Но Машка и сама знает, что надо переходить на рысь, и добросовестно перебирает стройными ногами, прядет ушами и взмахивает хвостом.
...Прозрачный синий день. Вот где-то в стороне, совсем близко, заклокотали вспугнутые журавли... На обочинах дороги один за другим столбенеют серенькие суслики; с мелодичным свистом проваливаются они в землю, как только приближается телега. А на кургане восседает степной орел и терпеливо высматривает добычу; как только зазевается какой-нибудь зверёк, он схватит его сильными когтями и понесет в гнездо, где лежат белоснежные, пушистые большеглазые птенцы.
Тихо-тихо в степи. Только в небе дрожит песня жаворонка.
— Где я? Кто я?—спрашивает себя Ксения, вдыхая полной грудью и воздух, и песню.— Нет меня, и везде я: и в кустике полыни, и в малиновой папахе чертополоха, и в суслике, и в орле, и в жаворонке... Всех их люблю, и землю, родившую нас, люблю...

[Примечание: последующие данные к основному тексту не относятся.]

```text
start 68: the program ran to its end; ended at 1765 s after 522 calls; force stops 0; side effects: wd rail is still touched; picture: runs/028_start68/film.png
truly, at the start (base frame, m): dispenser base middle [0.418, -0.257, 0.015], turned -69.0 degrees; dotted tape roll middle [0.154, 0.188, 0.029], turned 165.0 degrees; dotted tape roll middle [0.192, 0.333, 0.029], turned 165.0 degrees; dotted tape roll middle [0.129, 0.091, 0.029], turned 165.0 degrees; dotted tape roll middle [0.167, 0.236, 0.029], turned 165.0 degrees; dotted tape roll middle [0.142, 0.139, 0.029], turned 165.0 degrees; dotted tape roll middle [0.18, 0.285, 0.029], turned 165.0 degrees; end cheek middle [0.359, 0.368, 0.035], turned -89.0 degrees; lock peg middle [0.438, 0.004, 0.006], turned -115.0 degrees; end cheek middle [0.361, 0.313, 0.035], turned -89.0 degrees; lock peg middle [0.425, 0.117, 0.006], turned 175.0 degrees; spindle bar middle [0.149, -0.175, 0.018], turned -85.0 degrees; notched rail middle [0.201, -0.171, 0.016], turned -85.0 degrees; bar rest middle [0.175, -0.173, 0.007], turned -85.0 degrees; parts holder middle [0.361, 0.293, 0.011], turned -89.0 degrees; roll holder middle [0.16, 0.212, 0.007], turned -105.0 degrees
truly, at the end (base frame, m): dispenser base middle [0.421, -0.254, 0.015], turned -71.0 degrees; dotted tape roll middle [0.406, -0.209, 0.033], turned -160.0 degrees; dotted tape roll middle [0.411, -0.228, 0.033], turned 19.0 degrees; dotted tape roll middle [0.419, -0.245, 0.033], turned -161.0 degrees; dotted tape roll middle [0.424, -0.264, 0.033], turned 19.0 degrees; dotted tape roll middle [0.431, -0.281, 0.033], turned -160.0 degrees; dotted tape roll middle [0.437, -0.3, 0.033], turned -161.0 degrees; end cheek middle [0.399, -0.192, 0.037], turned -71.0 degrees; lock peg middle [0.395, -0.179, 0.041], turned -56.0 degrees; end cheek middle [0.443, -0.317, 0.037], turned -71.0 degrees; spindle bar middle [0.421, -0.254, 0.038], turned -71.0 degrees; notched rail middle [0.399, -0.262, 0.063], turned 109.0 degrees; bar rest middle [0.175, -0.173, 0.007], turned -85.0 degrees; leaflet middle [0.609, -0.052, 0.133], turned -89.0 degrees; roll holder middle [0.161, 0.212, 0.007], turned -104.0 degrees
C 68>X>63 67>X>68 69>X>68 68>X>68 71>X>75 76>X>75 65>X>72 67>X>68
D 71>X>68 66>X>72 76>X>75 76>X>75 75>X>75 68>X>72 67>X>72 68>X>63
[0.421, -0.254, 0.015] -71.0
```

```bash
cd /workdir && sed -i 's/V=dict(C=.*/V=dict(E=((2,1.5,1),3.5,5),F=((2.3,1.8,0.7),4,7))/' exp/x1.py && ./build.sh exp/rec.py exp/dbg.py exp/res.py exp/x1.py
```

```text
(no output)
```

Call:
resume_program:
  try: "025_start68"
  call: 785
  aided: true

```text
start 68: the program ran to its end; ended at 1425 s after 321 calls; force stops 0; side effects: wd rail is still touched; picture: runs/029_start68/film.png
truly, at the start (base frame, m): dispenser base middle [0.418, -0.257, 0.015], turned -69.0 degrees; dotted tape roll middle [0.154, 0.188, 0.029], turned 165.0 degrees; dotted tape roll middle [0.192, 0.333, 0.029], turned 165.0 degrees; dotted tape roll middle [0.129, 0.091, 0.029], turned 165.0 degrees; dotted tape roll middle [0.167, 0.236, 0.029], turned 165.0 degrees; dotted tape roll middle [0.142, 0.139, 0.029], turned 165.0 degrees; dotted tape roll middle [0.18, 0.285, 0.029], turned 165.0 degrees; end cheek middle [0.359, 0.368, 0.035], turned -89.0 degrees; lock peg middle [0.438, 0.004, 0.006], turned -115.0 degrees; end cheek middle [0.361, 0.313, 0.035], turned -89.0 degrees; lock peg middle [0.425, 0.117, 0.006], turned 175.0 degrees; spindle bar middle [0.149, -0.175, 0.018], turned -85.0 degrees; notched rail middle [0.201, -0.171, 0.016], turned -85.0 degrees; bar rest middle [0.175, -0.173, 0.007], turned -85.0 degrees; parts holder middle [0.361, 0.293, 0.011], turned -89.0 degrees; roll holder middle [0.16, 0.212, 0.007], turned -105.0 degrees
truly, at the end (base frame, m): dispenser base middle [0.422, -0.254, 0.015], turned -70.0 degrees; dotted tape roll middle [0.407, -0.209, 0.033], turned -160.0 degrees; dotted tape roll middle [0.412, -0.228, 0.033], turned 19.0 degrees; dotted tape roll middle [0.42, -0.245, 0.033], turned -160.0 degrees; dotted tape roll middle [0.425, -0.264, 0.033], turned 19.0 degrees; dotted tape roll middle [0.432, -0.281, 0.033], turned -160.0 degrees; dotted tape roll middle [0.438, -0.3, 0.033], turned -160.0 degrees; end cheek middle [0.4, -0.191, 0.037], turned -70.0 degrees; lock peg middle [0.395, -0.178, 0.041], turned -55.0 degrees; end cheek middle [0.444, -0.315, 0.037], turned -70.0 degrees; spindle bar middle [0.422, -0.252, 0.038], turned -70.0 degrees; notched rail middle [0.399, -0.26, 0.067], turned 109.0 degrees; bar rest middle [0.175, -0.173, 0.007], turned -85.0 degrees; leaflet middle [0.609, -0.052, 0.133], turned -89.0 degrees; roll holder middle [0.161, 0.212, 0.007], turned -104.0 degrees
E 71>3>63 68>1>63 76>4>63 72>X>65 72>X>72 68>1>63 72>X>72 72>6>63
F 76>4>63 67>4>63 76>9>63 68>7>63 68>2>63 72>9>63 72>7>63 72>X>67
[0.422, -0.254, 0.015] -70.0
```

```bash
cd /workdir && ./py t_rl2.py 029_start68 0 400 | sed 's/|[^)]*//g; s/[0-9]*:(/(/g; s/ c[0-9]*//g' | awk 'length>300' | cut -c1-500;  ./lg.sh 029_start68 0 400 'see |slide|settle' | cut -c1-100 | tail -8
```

Как только переехали балку, на горизонте показалась туча.
Она мчалась навстречу путникам, как необъезженная лошадь с растрепанной гривой. И сразу замолк жаворонок, спрятались суслики и даже гордый орел. Черная тишина угрожающе зашипела прохладным ветерком, полынь всколыхнулась легкими волнами, и вдруг даль дохнула бешеным порывом, взметая пыль на дороге. В воздух поднялась груда перекати-поля, в небе щелкнул огненный аркан. И тотчас, негодуя на этот удар, отозвалась туча таким гневным грохотом, что вся степь содрогнулась. Машка остановилась как вкопанная.
—Пронеси, господи, мати пресвятая богородица!—ямщик соскочил с телеги и упал в земном поклоне, осеняя себя крестным знамением.
Туман застелил все вокруг, и с неба на степь ринулись потоки. Не Каспий ли это вернулся на старое лоно?! Беда человеку встретить грозу в степи! Ни в норку ему не спрятаться, ни под кустик полыни!
На счастье мелькнула в тумане одинокая кибитка. С великим трудом дотащилась до нее Машка.
Спотыкаясь и жмурясь, переступили путники высокий деревянный порог, откинув мокрый, пропитанный едким запахом кизячного дыма полог кибитки.
— Менде!—в один голос произнесли Ксения и Говоров обычное калмыцкое приветствие.
— Менде,— отозвалось несколько голосов.
Скинув плащи и повесив их на решетку кибитки, путники подошли к очагу и молча протянули к огню мокрые похолодевшие руки, стараясь сквозь синеватый дым рассмотреть сидевших вокруг очага калмыков, которые жевали табак, изредка поплевывая в стороны.
— Откуда едешь?— спросил пожилой калмык на чистом русском языке.
Говоров объяснил, и калмыки оживленно заговорили между собой.
— О чем они говорят?— поинтересовалась Ксения.
— Объясняет он, кто мы есть. Меня хозяин маленько знает, а вас хотя не видал, но давно про вас слыхал. Говорит, месяц назад вы здесь ехали.
— А я, представьте, даже это место не помню. По-моему, я тогда в степи не останавливалась.
— А это и не обязательно. У них, как по телеграфу: вы из
Булг-Айсты выедете, а на Салькын-Халуне уже про это знают... Один другому передает. Вас-то они уже окрестили «Кюкин-Царцаха». Ишь, чего выдумали! «Кюкин»—девочка по-ихнему, а «царцаха»—саранча... Девочка-саранча, значит...
— Кюкин-Царцаха! — повторила Ксения,—А мне нравится это имя.
Глаза ее постепенно привыкли к темноте, и она уже начала различать сидевших—двух пожилых мужчин, трех мальчиков и стоявшую сзади них женщину с грудным ребенком.
Ксения достала портсигар и предложила папиросы калмыкам. Мужчины взяли, а женщина отказалась и, наклонившись к мужчине, что-то быстро-быстро ему сказала, испуганно показывая на Ксению.
— Эта женщина спрашивает, зачем ты во время грозы куришь,— обратился к Ксении тот же пожилой калмык.— У нас есть закон: женщинам и девочкам во время грозы курить нельзя. Бур-хан, бог наш, очень крепко рассерчает и пошлет на кибитку огонь.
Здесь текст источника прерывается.